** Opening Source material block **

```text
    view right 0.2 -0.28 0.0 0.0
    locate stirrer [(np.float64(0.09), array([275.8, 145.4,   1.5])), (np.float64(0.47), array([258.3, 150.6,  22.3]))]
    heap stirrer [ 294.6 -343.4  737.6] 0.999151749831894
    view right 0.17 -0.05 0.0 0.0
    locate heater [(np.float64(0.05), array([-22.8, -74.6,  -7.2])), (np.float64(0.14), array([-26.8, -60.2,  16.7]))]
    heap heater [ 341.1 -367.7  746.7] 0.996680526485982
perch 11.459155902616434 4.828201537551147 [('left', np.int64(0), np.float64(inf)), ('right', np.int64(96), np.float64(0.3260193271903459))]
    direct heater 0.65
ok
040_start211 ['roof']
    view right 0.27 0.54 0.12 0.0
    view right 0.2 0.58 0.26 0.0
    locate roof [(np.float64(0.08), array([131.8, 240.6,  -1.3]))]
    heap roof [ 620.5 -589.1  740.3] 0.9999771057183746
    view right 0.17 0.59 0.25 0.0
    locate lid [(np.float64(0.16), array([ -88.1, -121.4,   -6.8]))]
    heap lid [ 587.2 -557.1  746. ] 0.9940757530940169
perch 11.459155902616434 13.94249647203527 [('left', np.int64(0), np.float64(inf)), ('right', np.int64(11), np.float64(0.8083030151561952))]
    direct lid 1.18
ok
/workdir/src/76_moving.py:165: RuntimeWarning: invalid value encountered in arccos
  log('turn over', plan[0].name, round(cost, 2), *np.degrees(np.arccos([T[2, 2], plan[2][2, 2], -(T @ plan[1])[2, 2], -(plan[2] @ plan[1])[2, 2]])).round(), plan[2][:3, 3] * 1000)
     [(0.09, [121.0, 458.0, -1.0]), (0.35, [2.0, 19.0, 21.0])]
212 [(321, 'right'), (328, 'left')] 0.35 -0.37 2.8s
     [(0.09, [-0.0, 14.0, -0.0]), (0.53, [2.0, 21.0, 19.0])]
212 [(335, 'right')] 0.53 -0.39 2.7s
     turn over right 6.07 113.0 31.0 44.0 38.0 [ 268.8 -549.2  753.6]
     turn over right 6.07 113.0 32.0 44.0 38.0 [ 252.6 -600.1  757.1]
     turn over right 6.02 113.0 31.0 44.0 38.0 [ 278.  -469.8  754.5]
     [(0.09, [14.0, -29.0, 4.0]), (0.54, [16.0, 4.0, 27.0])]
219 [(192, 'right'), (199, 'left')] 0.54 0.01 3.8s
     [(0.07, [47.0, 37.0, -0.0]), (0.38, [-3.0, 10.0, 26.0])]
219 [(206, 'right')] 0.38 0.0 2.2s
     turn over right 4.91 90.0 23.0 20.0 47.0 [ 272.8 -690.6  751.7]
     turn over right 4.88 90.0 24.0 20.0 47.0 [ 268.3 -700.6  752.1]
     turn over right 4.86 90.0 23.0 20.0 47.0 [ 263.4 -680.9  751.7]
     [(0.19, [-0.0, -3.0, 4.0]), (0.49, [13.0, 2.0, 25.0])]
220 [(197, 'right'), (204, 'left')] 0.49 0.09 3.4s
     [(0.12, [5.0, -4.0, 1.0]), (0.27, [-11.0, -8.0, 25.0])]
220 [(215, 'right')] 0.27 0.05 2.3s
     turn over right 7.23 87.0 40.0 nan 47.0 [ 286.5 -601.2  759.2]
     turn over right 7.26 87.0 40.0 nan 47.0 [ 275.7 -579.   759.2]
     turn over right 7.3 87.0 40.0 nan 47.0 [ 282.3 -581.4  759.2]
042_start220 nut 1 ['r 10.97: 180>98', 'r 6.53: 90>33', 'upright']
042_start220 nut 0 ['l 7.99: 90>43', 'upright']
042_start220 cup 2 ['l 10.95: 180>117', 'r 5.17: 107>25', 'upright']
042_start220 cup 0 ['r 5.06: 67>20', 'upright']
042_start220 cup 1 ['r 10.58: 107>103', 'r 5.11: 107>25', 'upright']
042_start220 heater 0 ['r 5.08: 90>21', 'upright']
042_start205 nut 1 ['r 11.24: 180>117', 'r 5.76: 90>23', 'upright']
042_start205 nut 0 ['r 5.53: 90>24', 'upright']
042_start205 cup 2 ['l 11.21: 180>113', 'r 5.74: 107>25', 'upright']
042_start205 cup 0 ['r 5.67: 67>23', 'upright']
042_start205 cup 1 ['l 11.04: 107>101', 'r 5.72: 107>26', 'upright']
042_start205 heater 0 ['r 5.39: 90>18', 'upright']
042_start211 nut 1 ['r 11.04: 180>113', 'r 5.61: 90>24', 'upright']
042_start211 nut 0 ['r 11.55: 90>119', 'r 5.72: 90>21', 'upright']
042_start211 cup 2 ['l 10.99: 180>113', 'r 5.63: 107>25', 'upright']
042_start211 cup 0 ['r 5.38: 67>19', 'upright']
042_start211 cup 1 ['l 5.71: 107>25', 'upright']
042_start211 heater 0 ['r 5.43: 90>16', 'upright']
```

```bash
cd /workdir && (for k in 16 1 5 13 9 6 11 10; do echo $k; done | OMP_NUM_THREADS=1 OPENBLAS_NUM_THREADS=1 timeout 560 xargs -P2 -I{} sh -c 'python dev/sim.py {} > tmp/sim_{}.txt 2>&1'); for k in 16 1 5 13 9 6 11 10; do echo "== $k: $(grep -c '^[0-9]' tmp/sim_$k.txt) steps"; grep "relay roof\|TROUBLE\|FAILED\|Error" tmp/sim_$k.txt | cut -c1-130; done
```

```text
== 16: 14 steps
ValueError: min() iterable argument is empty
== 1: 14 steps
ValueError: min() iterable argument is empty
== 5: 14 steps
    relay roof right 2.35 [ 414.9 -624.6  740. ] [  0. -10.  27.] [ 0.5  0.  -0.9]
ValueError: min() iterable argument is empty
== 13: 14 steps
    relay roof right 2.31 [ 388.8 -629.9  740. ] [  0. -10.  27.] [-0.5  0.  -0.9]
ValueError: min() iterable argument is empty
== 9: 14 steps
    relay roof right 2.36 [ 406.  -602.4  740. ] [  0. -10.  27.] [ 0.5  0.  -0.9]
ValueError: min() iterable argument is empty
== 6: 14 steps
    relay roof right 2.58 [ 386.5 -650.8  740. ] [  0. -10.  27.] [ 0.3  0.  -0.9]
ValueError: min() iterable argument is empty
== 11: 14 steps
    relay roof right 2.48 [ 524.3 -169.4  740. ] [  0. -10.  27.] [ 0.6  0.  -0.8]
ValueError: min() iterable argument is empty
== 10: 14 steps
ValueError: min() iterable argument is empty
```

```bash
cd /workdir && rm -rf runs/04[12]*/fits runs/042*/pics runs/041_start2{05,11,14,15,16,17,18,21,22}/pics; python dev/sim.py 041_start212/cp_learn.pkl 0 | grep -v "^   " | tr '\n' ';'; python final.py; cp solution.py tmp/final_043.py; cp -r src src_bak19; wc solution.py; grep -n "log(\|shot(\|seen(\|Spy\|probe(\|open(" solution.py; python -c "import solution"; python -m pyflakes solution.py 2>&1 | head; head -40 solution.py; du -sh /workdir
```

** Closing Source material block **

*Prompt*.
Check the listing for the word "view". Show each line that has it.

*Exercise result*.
    view right 0.2 -0.28 0.0 0.0
    view right 0.17 -0.05 0.0 0.0
    view right 0.27 0.54 0.12 0.0
    view right 0.2 0.58 0.26 0.0
    view right 0.17 0.59 0.25 0.0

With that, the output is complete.